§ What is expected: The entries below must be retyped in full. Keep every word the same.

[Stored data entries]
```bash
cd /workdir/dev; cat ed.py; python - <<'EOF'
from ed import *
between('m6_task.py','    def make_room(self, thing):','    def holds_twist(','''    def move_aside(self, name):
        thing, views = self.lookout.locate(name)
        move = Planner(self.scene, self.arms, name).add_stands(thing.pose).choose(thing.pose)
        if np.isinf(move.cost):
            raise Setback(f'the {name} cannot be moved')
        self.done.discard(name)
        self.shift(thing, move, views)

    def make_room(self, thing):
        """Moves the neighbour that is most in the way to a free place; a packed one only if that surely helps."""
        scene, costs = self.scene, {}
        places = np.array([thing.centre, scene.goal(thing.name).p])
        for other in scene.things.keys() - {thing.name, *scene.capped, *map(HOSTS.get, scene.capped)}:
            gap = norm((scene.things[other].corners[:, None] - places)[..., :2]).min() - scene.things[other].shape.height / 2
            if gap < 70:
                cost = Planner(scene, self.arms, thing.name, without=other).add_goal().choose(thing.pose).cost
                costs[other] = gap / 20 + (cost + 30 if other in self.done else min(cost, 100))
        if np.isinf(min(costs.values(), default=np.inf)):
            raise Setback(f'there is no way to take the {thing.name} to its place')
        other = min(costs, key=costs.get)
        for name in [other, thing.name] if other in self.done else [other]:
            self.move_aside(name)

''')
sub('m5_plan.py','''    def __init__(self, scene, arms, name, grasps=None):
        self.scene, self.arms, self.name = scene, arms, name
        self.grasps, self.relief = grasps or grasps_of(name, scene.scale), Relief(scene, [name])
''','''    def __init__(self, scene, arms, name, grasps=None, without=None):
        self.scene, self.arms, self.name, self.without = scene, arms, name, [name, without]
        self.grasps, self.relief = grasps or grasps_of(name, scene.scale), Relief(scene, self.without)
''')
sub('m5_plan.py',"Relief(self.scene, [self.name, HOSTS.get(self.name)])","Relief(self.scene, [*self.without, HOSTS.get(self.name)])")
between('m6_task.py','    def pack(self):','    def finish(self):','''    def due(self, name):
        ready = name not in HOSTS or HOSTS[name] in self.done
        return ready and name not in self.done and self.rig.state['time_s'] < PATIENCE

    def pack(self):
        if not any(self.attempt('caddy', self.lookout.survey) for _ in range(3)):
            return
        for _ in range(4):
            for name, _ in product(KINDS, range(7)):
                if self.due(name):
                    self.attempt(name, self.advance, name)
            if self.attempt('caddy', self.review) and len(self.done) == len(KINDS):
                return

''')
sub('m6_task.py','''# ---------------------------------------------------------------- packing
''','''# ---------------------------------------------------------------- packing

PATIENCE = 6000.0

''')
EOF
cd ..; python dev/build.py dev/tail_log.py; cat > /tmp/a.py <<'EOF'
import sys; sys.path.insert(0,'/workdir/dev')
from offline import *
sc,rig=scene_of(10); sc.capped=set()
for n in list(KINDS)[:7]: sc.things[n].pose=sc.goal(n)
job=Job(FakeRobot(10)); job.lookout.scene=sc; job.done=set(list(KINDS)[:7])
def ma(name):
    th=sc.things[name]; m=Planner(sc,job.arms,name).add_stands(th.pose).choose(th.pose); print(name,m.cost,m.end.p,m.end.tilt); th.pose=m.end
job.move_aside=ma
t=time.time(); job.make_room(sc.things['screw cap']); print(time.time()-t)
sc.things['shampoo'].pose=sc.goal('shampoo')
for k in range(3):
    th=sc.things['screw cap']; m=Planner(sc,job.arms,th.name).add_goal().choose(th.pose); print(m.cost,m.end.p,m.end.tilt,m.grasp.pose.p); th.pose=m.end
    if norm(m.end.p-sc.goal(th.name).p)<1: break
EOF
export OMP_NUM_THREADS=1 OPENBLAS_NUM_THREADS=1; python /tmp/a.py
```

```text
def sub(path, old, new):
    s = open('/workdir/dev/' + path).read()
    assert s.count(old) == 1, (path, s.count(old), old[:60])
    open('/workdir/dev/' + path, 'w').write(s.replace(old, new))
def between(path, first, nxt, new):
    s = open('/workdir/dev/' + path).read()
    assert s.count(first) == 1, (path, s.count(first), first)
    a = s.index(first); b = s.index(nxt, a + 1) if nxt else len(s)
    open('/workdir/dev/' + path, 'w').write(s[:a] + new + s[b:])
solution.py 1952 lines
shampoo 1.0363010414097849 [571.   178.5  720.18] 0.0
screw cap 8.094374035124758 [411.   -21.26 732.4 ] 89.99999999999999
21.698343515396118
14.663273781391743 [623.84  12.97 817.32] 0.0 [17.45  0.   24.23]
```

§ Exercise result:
```bash
cd /workdir/dev; cat ed.py; python - <<'EOF'
from ed import *
between('m6_task.py','    def make_room(self, thing):','    def holds_twist(','''    def move_aside(self, name):
        thing, views = self.lookout.locate(name)
        move = Planner(self.scene, self.arms, name).add_stands(thing.pose).choose(thing.pose)
        if np.isinf(move.cost):
            raise Setback(f'the {name} cannot be moved')
        self.done.discard(name)
        self.shift(thing, move, views)

    def make_room(self, thing):
        """Moves the neighbour that is most in the way to a free place; a packed one only if that surely helps."""
        scene, costs = self.scene, {}
        places = np.array([thing.centre, scene.goal(thing.name).p])
        for other in scene.things.keys() - {thing.name, *scene.capped, *map(HOSTS.get, scene.capped)}:
            gap = norm((scene.things[other].corners[:, None] - places)[..., :2]).min() - scene.things[other].shape.height / 2
            if gap < 70:
                cost = Planner(scene, self.arms, thing.name, without=other).add_goal().choose(thing.pose).cost
                costs[other] = gap / 20 + (cost + 30 if other in self.done else min(cost, 100))
        if np.isinf(min(costs.values(), default=np.inf)):
            raise Setback(f'there is no way to take the {thing.name} to its place')
        other = min(costs, key=costs.get)
        for name in [other, thing.name] if other in self.done else [other]:
            self.move_aside(name)

''')
sub('m5_plan.py','''    def __init__(self, scene, arms, name, grasps=None):
        self.scene, self.arms, self.name = scene, arms, name
        self.grasps, self.relief = grasps or grasps_of(name, scene.scale), Relief(scene, [name])
''','''    def __init__(self, scene, arms, name, grasps=None, without=None):
        self.scene, self.arms, self.name, self.without = scene, arms, name, [name, without]
        self.grasps, self.relief = grasps or grasps_of(name, scene.scale), Relief(scene, self.without)
''')
sub('m5_plan.py',"Relief(self.scene, [self.name, HOSTS.get(self.name)])","Relief(self.scene, [*self.without, HOSTS.get(self.name)])")
between('m6_task.py','    def pack(self):','    def finish(self):','''    def due(self, name):
        ready = name not in HOSTS or HOSTS[name] in self.done
        return ready and name not in self.done and self.rig.state['time_s'] < PATIENCE

    def pack(self):
        if not any(self.attempt('caddy', self.lookout.survey) for _ in range(3)):
            return
        for _ in range(4):
            for name, _ in product(KINDS, range(7)):
                if self.due(name):
                    self.attempt(name, self.advance, name)
            if self.attempt('caddy', self.review) and len(self.done) == len(KINDS):
                return

''')
sub('m6_task.py','''# ---------------------------------------------------------------- packing
''','''# ---------------------------------------------------------------- packing

PATIENCE = 6000.0

''')
EOF
cd ..; python dev/build.py dev/tail_log.py; cat > /tmp/a.py <<'EOF'
import sys; sys.path.insert(0,'/workdir/dev')
from offline import *
sc,rig=scene_of(10); sc.capped=set()
for n in list(KINDS)[:7]: sc.things[n].pose=sc.goal(n)
job=Job(FakeRobot(10)); job.lookout.scene=sc; job.done=set(list(KINDS)[:7])
def ma(name):
    th=sc.things[name]; m=Planner(sc,job.arms,name).add_stands(th.pose).choose(th.pose); print(name,m.cost,m.end.p,m.end.tilt); th.pose=m.end
job.move_aside=ma
t=time.time(); job.make_room(sc.things['screw cap']); print(time.time()-t)
sc.things['shampoo'].pose=sc.goal('shampoo')
for k in range(3):
    th=sc.things['screw cap']; m=Planner(sc,job.arms,th.name).add_goal().choose(th.pose); print(m.cost,m.end.p,m.end.tilt,m.grasp.pose.p); th.pose=m.end
    if norm(m.end.p-sc.goal(th.name).p)<1: break
EOF
export OMP_NUM_THREADS=1 OPENBLAS_NUM_THREADS=1; python /tmp/a.py
```

```text
def sub(path, old, new):
    s = open('/workdir/dev/' + path).read()
    assert s.count(old) == 1, (path, s.count(old), old[:60])
    open('/workdir/dev/' + path, 'w').write(s.replace(old, new))
def between(path, first, nxt, new):
    s = open('/workdir/dev/' + path).read()
    assert s.count(first) == 1, (path, s.count(first), first)
    a = s.index(first); b = s.index(nxt, a + 1) if nxt else len(s)
    open('/workdir/dev/' + path, 'w').write(s[:a] + new + s[b:])
solution.py 1952 lines
shampoo 1.0363010414097849 [571.   178.5  720.18] 0.0
screw cap 8.094374035124758 [411.   -21.26 732.4 ] 89.99999999999999
21.698343515396118
14.663273781391743 [623.84  12.97 817.32] 0.0 [17.45  0.   24.23]
```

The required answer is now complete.